DocketNumber: 00-04695; A114622
Judges: Armstrong, Brewer, Landau
Filed Date: 12/26/2002
Status: Precedential
Modified Date: 11/13/2024
This case presents the question of whether a new medical condition claim gives rise to a new period of aggravation rights. The Workers’ Compensation Board held that it does not, and we affirm.
Claimant compensably injured her knee in February 1997. SAIF accepted the injury as disabling and issued a notice of closure on April 30, 1997, with aggravation rights running to April 30, 2002. In January 2000, claimant filed a new medical condition claim pursuant to ORS 656.262(7) (1997), which SAIF also accepted. SAIF awarded claimant benefits for temporary disability and closed the claim, noting that claimant’s aggravation rights would expire on April 30, 2002. Claimant challenged the determination, asserting that she was entitled to new aggravation rights on her new medical condition claim to run from the date of closure of the new medical condition claim. The board ultimately upheld the original aggravation date, and claimant seeks judicial review.
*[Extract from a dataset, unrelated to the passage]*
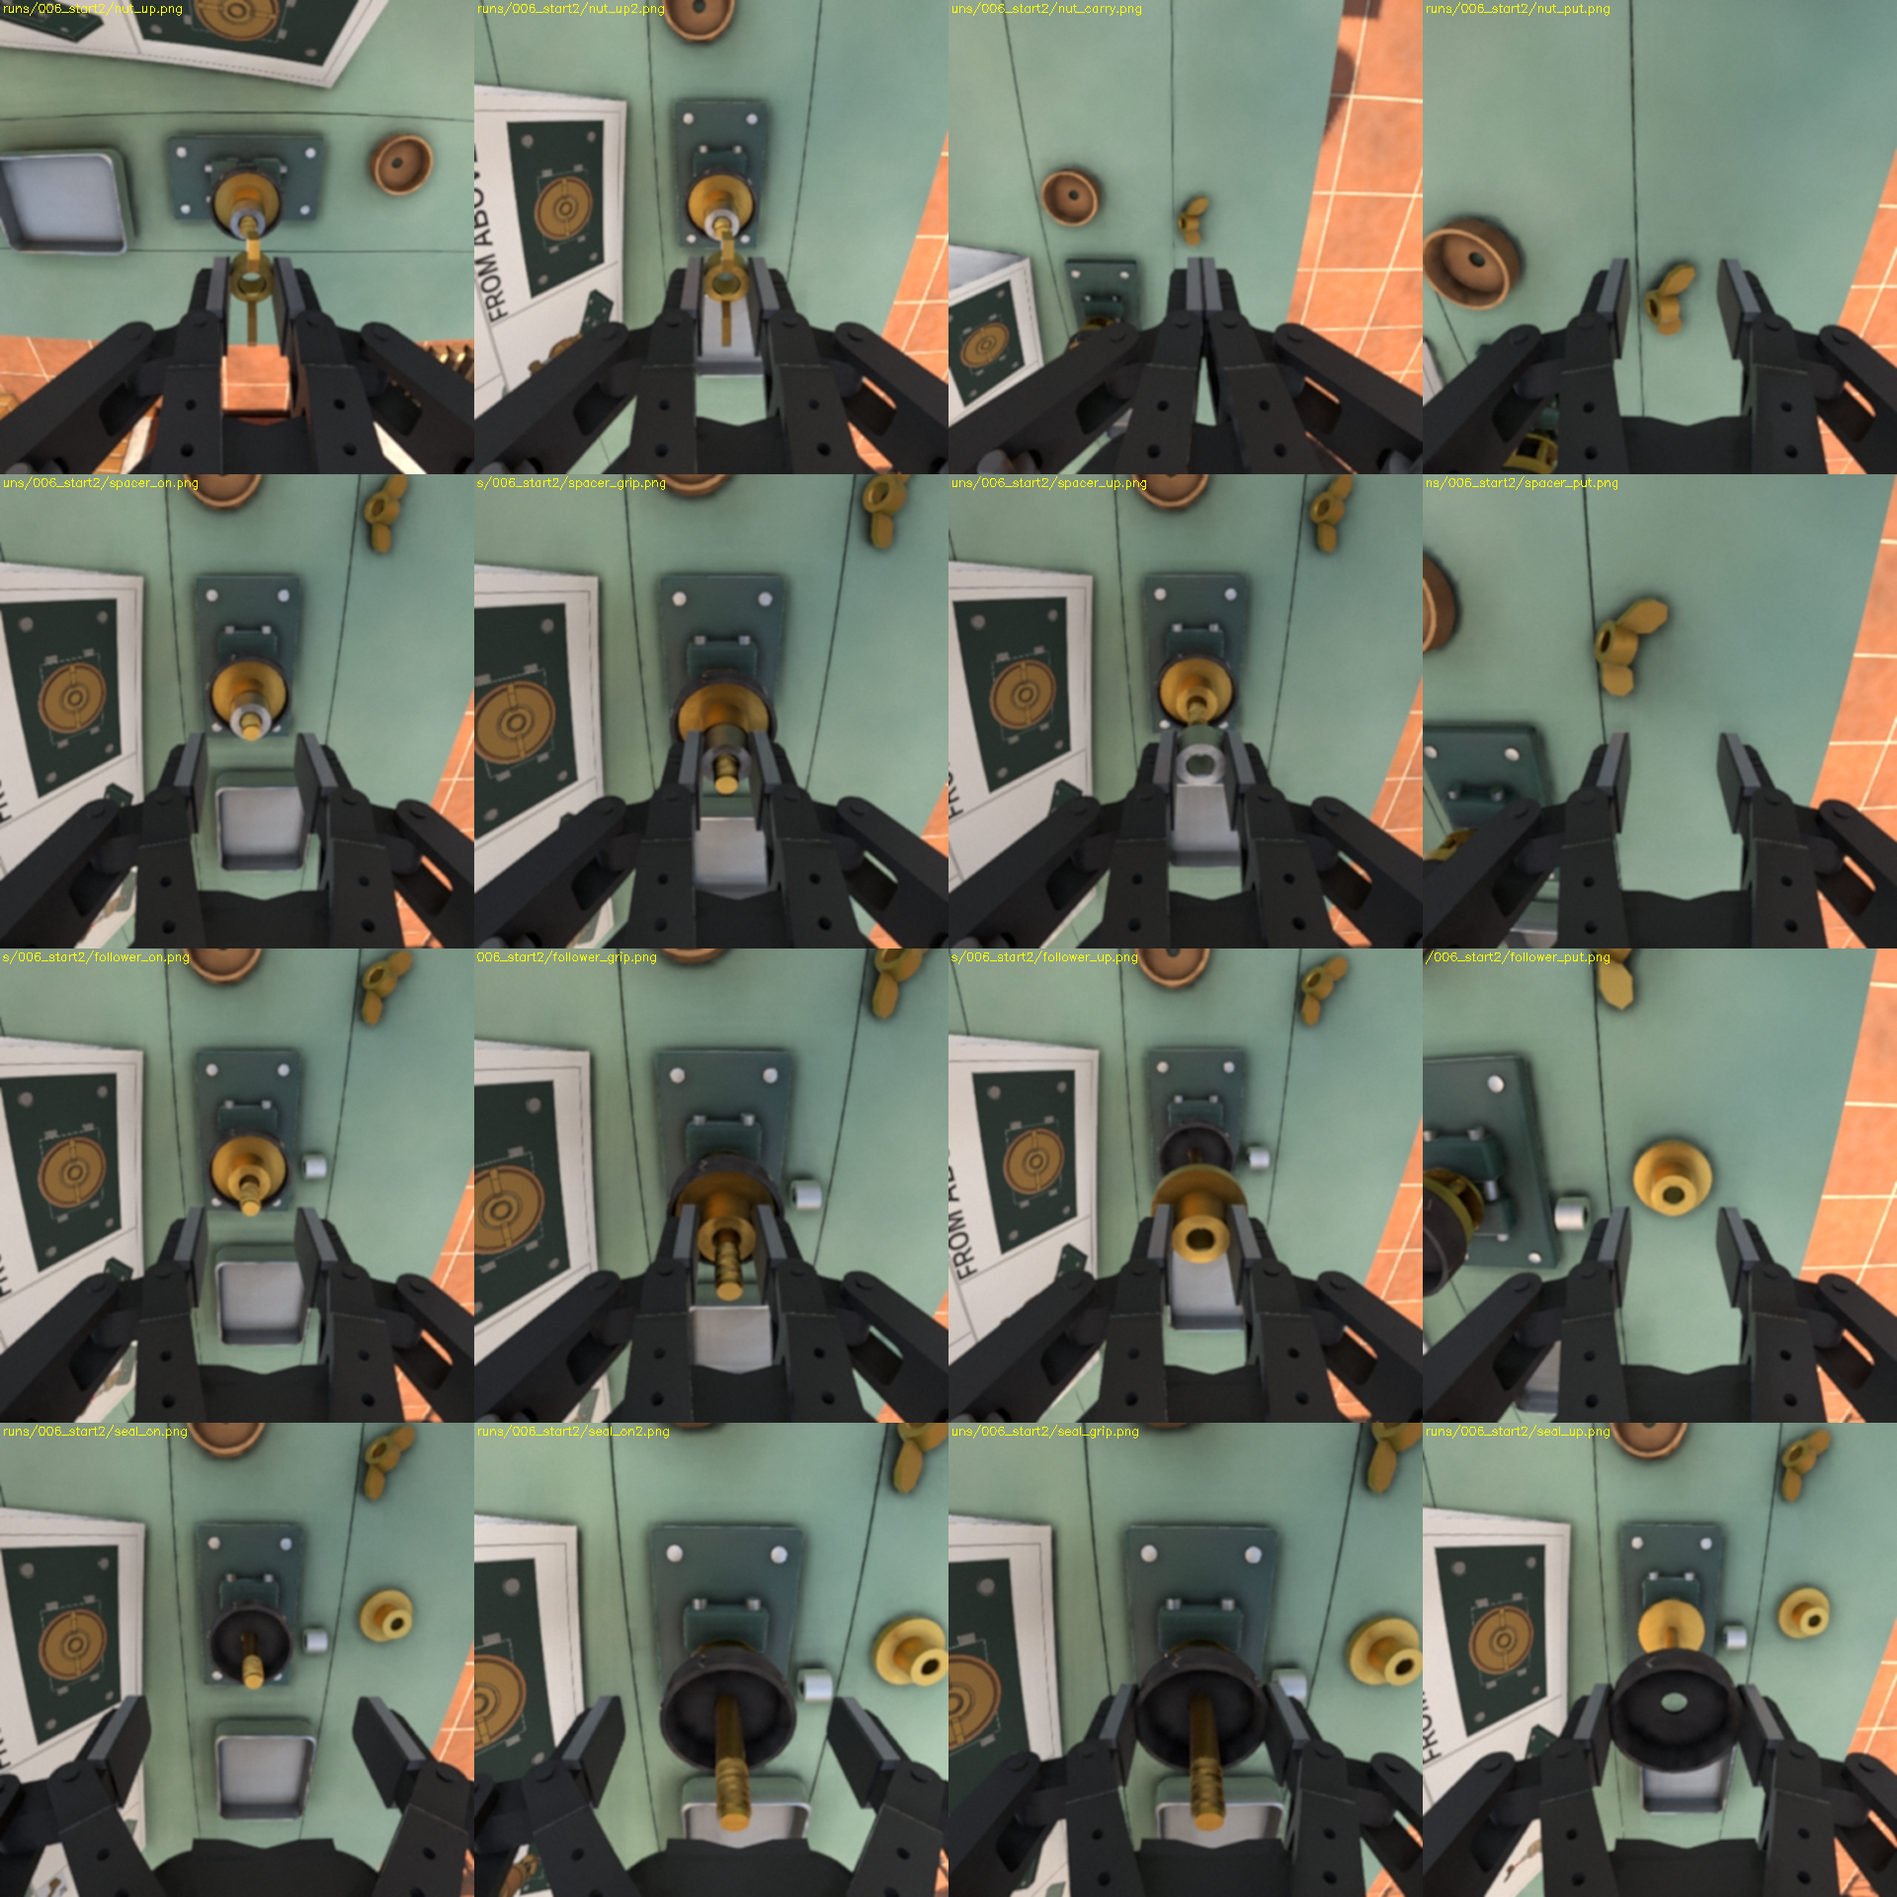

On review, claimant contends that statutory provisions and our holding in Johansen v. SAIF, 158 Or App 672, 976 P2d 84, adhered to on recons, 160 Or App 579, 987 P2d 524, rev den, 329 Or 528 (1999), require the conclusion that a new medical condition claim gives rise to a new period of aggravation rights. In Johansen, we considered whether a claimant who had established a compensable new medical condition was entitled to benefits for temporary disability. The original claim had been accepted as nondisabling and the one-year period to reclassify the claim as disabling had expired. SAIF contended that there was no statutory authorization for an award of disability benefits because the new medical condition had to be processed as a part of the original nondisabling claim. In concluding that the claimant was entitled to benefits, we held that a new medical condition claim “must be processed as any other claim” pursuant to ORS 656.262(4)(a), and receives its own classification as disabling or nondisabling. Johansen, 158 Or App at 681.
In claimant’s view, the logical inference from our holding in Johansen is that a new medical condition claim
The source of a claimant’s aggravation rights is ORS 656.273 (1999):
“(1) After the last award or arrangement of compensation, an injured worker is entitled to additional compensation for worsened conditions resulting from the original injury. A worsened condition resulting from the original injury is established by medical evidence of an actual worsening of the compensable condition supported by objective findings. * * *
“* * * * *
“(4)(a) The claim for aggravation must be filed within five years after the first notice of closure made under ORS 656.268; or
“(b) The claim for aggravation must be filed within five years after the date of injury, provided the claim has been classified as nondisabling * *
After we decided Johansen, the legislature enacted ORS 656.267 on new medical condition claims. Or Laws 2001, ch 865, § 1. The statute applies “to all claims regardless of date of injury,” Or Laws 2001, ch 865, § 22(2), and provides, in part:
“(1) To initiate omitted medical condition claims under ORS 656.262 (6)(d) or new medical condition claims under this section, the worker must clearly request formal written acceptance of a new medical condition or an omitted medical condition from the insurer or self-insured employer. * * * Notwithstanding any other provision of this chapter, the worker may initiate a new medical or omitted condition claim at any time.
“(2) Claims properly initiated for new medical conditions and omitted medical conditions related to an initially accepted claim shall be processed pursuant to ORS 656.262.
“(3) Notwithstanding subsection (2) of this section, claims for new medical or omitted medical conditions related to an initially accepted claim that are initiated after the rights under ORS 656.273 have expired shall be processed as requests for relief under the Workers’ Compensation Board’s own motion jurisdiction pursuant to ORS 656.278 (l)(b).”
Finally, we note that claimant’s view that a new medical condition claim brings with it a new period of aggravation rights is inconsistent with the intention expressed in ORS 656.267(3), which provides that new medical condition claims filed after the expiration of a worker’s aggravation rights fall within the board’s own motion jurisdiction. If new aggravation rights were extended to every new medical condition claim, then ORS 656.267(3) would be superfluous. We reject claimant’s suggestion that her view can be reconciled with ORS 656.267(3) if new aggravation rights are extended only to those new medical condition claims that are filed before the expiration of the original aggravation period. Although that interpretation would preserve ORS 656.267(3), it is not supported by the other statutes that we have discussed.
Affirmed.
ORS 656.273 was amended in 2001 by Oregon Laws 2001, chapter 350, section 1, but the amendments are not retroactive to this case. All subsequent references to ORS 656.273 are to the 1999 version.